Esferas públicas para la era Trump

BERKELEY – En muchas sociedades, las universidades son los principales bastiones de independencia ideológica e intelectual. Contamos con ellas para transmitir nuestros valores a la juventud y para respaldar investigaciones de corto y largo plazo sobre la condición humana. En los Estados Unidos de Donald Trump, son más importantes que nunca.

A diferencia de las universidades, los medios, en tanto empresas lucrativas, nunca han asumido la tarea de alimentar una "esfera pública" robusta. Inevitablemente, su cobertura refleja una enorme presión para complacer a la base -sus anunciantes o inversores- o al menos para no ofenderlos. Es por eso que el escritor y analista político norteamericano Walter Lippmann -que no era ajeno al periodismo- en definitiva depositó su confianza en los intelectuales públicos que trabajaban en universidades, grupos de expertos u otros campos especializados.
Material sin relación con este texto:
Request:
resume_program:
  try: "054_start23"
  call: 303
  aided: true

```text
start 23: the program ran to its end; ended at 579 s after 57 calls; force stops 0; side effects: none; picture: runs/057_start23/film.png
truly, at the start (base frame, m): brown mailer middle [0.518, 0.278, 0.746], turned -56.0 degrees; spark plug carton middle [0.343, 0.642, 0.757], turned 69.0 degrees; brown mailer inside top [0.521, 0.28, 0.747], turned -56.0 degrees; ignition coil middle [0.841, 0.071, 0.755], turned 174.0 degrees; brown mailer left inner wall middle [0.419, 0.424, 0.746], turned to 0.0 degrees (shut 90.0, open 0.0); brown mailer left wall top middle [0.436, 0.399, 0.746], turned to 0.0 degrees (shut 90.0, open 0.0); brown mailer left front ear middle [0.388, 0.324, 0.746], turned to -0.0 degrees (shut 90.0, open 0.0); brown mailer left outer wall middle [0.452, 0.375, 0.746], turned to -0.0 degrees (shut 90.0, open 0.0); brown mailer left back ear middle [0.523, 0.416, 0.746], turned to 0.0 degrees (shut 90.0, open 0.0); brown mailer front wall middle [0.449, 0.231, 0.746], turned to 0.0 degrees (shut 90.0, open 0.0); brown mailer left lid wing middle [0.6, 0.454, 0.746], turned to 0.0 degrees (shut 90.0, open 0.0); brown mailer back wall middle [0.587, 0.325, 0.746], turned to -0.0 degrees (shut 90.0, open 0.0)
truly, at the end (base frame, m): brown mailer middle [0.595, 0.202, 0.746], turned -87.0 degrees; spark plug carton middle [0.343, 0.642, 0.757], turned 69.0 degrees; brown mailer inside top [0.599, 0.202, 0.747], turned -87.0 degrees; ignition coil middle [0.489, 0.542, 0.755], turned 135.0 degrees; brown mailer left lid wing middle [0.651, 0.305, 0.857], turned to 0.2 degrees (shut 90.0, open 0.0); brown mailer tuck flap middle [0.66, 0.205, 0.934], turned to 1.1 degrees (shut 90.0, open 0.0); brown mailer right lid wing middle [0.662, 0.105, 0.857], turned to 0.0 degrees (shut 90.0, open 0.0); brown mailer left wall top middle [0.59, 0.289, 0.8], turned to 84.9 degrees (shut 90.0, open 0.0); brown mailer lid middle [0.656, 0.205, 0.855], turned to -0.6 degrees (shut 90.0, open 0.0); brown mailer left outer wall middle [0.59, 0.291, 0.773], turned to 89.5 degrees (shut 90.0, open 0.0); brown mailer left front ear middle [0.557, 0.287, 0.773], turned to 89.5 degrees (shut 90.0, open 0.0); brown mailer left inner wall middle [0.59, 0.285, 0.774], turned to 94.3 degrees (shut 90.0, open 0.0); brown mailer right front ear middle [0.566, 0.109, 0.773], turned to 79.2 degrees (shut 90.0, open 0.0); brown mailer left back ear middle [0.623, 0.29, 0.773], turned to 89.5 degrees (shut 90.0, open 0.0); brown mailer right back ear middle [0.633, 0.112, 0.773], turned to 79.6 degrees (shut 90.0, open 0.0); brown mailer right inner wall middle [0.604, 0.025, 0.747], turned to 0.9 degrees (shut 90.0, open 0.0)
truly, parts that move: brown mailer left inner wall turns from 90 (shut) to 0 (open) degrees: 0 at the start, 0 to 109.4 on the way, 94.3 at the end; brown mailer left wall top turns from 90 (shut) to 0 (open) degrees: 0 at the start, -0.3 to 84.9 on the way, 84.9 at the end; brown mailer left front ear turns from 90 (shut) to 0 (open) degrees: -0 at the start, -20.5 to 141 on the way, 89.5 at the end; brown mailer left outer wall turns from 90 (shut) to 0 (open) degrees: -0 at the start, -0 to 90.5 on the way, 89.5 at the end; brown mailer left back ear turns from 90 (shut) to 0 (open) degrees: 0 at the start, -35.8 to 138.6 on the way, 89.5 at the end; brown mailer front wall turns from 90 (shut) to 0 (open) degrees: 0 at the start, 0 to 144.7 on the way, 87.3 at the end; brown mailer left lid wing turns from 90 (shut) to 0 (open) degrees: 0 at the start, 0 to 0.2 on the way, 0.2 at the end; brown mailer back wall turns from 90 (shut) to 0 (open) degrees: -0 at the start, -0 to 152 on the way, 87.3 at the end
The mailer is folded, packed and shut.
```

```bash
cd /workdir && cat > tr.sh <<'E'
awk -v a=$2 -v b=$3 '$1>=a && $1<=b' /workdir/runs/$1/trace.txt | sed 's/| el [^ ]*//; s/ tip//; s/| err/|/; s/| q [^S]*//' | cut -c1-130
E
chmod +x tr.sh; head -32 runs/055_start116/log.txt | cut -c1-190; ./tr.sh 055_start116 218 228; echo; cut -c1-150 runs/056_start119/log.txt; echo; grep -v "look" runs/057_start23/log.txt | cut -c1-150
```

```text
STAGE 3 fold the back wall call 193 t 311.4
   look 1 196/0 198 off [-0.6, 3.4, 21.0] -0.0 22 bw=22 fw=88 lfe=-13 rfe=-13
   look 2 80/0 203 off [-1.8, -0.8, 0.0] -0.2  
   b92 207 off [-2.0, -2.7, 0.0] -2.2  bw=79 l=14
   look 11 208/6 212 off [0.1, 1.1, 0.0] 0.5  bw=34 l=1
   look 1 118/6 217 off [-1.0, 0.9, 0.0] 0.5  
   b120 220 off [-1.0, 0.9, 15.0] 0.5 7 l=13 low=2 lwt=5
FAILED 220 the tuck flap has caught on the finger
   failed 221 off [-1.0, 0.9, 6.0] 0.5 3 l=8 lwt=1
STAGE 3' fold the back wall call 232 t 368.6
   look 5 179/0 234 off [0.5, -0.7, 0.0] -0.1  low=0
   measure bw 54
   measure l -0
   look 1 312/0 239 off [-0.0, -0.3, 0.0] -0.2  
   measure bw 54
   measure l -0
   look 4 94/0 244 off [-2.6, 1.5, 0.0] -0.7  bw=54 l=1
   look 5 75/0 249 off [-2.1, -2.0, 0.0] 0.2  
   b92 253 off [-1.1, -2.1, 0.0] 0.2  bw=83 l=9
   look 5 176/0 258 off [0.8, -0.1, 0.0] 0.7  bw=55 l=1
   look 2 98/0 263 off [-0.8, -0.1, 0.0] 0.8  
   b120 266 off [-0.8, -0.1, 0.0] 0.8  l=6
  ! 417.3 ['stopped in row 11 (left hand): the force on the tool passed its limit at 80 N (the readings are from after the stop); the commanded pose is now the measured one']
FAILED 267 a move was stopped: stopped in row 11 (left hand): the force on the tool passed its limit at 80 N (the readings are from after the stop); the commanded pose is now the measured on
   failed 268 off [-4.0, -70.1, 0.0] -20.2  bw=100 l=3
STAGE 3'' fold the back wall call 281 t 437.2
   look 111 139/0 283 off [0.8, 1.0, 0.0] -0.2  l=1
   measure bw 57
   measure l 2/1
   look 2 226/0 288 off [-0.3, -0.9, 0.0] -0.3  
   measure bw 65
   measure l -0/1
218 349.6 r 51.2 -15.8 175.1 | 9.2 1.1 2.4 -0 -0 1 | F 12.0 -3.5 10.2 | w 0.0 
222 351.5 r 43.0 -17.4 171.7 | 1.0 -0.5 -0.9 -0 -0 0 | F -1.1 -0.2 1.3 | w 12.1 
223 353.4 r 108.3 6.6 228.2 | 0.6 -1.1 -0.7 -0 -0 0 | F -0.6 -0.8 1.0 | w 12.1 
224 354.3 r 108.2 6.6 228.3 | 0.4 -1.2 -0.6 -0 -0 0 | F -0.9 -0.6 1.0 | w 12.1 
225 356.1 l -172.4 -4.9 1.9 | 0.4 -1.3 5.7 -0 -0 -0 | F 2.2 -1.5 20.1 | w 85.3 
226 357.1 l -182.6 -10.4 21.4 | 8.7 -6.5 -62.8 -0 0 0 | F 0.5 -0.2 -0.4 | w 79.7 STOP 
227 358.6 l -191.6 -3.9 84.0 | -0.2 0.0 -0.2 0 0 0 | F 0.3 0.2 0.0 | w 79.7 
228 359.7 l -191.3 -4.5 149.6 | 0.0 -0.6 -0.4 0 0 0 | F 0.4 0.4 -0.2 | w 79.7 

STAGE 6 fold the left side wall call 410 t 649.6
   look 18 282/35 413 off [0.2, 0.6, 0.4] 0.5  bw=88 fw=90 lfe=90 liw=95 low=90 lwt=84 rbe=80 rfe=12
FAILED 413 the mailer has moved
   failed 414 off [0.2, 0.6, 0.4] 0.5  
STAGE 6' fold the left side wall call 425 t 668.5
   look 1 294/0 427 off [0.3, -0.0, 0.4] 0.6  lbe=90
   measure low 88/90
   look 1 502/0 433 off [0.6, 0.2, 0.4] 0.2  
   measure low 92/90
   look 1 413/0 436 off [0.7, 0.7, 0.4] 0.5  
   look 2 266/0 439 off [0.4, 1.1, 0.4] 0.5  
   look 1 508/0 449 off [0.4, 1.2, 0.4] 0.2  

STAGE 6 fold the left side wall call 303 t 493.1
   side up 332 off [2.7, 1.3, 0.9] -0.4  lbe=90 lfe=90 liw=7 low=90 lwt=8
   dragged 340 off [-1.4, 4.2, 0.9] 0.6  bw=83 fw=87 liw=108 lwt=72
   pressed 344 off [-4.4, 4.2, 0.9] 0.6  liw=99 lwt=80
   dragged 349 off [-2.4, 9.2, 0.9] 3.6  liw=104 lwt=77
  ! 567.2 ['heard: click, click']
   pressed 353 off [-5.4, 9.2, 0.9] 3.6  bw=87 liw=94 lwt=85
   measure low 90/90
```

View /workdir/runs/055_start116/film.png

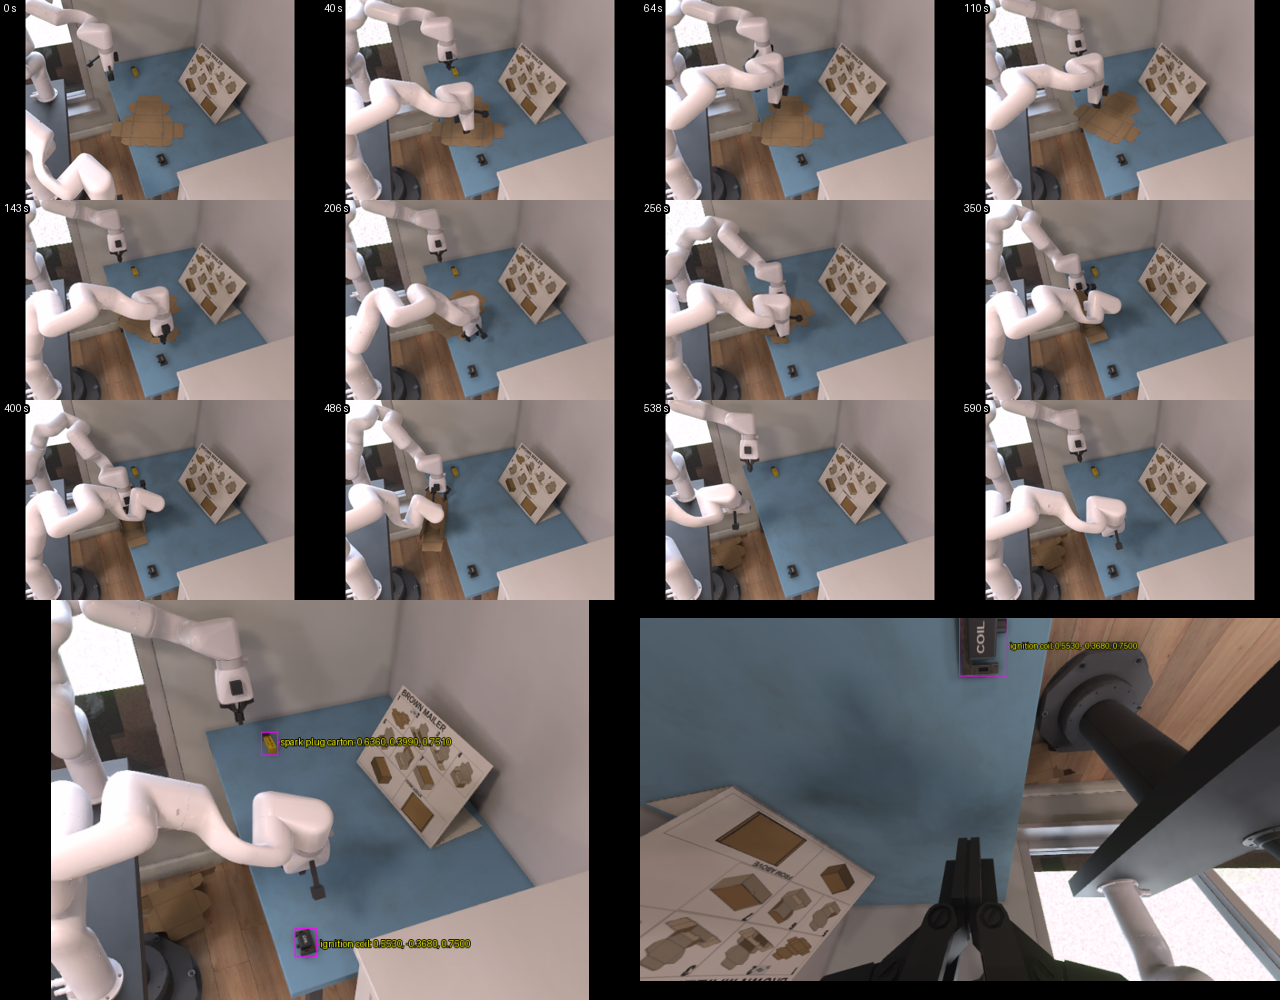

Durante gran parte de la era de posguerra, las deformidades estructurales de los medios lucrativos eran relativamente inofensivas. La extrema derecha, después de desatar el nazismo y el fascismo en el mundo, estaba en exilio político. Y la extrema izquierda tenía su propia cruz: "el socialismo realmente existente" en el bloque soviético era asesino e improductivo.